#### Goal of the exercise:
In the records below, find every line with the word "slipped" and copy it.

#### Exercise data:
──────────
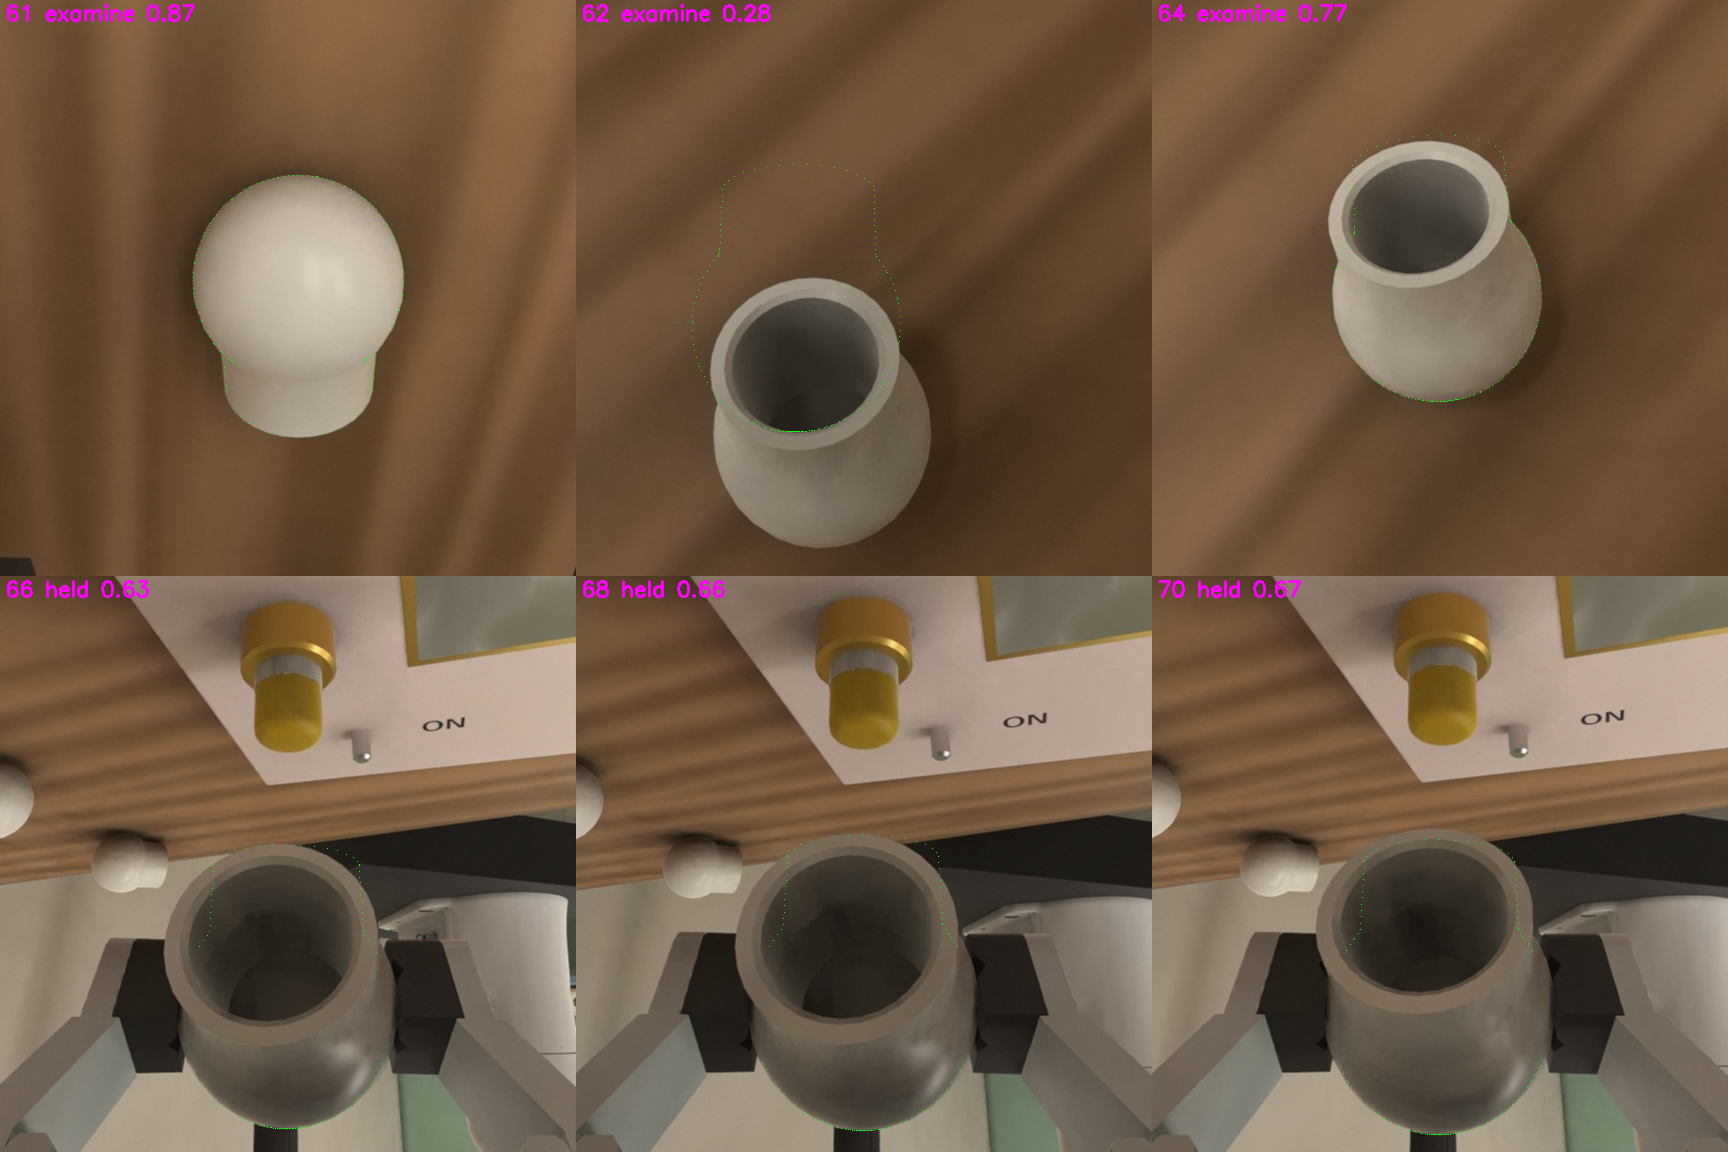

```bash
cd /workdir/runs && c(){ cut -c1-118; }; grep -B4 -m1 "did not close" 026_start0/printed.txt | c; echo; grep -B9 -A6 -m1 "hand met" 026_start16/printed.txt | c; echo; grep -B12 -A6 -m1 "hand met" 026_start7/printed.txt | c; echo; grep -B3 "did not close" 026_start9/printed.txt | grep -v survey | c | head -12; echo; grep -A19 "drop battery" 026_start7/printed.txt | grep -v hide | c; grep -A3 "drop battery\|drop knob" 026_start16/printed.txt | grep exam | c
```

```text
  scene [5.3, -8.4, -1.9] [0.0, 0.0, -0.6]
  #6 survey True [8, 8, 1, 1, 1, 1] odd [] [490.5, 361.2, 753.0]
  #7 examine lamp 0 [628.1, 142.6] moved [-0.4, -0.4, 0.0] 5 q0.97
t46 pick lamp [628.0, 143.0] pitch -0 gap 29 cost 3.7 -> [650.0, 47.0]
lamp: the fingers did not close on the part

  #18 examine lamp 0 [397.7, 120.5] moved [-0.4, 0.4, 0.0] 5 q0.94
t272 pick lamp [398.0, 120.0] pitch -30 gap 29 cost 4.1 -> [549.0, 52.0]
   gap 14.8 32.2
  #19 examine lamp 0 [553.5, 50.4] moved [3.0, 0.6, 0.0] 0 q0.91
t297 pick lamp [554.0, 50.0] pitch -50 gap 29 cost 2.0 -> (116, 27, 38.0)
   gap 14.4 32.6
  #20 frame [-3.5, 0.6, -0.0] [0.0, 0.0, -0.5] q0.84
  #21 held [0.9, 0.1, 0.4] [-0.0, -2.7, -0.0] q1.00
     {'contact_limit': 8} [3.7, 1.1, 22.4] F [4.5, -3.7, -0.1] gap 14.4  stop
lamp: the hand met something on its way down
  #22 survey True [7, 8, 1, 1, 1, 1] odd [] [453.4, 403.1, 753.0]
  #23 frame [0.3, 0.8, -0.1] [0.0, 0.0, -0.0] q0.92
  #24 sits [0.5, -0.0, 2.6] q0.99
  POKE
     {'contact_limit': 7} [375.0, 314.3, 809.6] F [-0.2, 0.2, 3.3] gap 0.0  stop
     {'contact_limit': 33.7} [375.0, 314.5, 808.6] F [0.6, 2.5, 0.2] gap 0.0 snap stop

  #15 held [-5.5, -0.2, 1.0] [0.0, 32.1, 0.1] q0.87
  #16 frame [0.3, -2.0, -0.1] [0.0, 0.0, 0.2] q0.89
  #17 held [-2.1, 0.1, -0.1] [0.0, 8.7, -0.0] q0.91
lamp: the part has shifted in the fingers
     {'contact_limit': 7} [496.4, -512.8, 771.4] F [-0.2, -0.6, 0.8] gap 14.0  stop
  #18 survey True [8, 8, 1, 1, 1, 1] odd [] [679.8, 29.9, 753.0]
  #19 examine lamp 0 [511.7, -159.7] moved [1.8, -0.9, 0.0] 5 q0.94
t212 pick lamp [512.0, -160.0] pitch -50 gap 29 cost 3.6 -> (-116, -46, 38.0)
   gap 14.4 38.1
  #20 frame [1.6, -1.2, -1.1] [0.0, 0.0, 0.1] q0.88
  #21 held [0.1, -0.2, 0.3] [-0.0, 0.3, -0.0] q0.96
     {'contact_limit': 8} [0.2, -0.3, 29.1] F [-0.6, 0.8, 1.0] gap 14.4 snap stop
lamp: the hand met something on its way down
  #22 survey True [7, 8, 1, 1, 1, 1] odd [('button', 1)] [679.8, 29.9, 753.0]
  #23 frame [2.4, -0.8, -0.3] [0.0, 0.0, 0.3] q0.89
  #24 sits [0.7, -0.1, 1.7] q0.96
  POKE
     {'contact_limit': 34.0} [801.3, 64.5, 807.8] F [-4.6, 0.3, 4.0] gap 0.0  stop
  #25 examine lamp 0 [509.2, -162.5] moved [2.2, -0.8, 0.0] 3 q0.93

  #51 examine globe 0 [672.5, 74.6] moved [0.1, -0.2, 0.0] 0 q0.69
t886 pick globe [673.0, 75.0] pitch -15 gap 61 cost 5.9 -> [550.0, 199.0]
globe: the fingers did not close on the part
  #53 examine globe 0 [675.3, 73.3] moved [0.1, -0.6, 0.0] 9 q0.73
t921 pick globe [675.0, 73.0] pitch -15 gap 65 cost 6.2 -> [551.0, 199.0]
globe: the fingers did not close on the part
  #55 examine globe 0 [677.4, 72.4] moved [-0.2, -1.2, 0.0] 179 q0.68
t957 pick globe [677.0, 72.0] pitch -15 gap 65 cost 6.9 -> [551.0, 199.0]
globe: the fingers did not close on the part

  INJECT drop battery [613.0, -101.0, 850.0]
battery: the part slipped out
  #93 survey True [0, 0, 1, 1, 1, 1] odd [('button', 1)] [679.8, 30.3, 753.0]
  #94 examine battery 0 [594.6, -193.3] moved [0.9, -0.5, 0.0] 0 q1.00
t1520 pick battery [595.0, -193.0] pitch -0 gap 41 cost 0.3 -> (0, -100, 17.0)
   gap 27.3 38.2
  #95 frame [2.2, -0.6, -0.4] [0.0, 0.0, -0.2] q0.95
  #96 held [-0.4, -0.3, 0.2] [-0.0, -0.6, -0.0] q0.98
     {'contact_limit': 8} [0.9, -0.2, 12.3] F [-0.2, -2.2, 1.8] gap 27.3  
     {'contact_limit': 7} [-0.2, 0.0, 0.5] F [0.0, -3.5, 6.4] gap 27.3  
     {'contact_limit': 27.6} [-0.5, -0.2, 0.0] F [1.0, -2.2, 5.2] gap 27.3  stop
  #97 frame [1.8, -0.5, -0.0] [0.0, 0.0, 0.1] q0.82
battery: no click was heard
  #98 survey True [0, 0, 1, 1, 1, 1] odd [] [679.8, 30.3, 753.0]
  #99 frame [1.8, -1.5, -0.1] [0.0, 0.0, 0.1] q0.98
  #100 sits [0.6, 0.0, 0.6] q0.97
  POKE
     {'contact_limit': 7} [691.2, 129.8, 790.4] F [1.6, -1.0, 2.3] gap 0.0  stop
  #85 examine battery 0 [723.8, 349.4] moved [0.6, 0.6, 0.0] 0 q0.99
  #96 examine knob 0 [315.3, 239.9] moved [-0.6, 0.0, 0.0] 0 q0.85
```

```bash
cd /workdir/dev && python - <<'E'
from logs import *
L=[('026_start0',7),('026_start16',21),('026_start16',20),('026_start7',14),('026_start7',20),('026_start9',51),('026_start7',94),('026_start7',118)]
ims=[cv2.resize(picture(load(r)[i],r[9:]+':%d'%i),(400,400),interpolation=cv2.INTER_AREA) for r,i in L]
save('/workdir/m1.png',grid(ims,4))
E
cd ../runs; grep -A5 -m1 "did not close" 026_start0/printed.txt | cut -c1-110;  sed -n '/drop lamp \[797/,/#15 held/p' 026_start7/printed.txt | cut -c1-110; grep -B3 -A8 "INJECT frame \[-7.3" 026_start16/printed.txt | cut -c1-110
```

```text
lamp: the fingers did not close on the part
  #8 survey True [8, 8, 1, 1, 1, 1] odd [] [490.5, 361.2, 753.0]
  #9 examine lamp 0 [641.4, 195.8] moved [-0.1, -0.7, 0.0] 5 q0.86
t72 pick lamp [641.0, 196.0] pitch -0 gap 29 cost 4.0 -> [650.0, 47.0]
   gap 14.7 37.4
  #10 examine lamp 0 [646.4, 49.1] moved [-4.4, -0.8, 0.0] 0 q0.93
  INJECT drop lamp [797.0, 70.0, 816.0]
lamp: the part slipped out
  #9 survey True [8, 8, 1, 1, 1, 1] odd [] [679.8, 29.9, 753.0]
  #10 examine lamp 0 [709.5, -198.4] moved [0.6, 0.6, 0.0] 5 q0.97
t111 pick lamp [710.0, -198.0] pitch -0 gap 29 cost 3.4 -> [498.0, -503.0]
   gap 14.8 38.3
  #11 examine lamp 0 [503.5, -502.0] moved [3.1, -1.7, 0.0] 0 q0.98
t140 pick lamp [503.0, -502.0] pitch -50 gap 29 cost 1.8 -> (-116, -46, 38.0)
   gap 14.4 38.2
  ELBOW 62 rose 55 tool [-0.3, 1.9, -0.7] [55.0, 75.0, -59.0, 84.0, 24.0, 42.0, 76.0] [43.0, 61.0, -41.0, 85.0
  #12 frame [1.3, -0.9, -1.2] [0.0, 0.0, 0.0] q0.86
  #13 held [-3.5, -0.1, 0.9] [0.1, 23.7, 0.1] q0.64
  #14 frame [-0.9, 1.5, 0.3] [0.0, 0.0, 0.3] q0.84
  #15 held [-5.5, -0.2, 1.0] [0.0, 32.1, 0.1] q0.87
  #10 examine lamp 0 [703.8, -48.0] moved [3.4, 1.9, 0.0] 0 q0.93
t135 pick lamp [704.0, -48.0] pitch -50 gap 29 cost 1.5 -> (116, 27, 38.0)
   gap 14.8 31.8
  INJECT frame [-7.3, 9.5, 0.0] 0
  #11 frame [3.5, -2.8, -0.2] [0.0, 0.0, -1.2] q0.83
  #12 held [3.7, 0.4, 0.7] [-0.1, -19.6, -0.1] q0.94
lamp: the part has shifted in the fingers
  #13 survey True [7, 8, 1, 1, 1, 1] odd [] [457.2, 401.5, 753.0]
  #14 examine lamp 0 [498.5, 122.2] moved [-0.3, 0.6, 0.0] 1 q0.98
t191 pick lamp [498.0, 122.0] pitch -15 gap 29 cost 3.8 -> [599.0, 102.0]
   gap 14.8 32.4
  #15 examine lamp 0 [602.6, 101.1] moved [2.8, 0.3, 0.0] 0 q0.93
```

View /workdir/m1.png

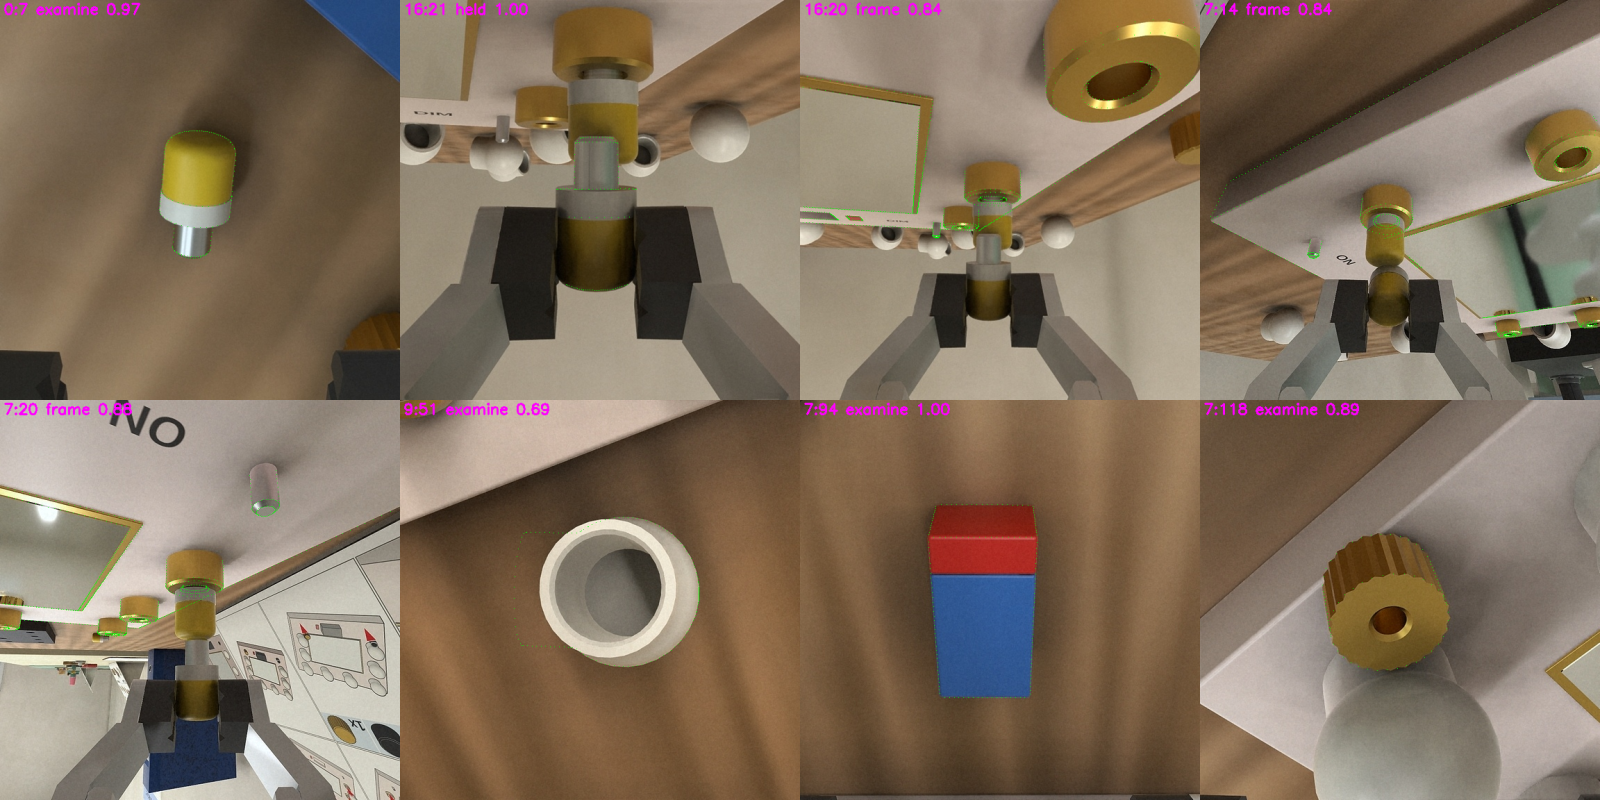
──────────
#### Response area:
battery: the part slipped out
lamp: the part slipped out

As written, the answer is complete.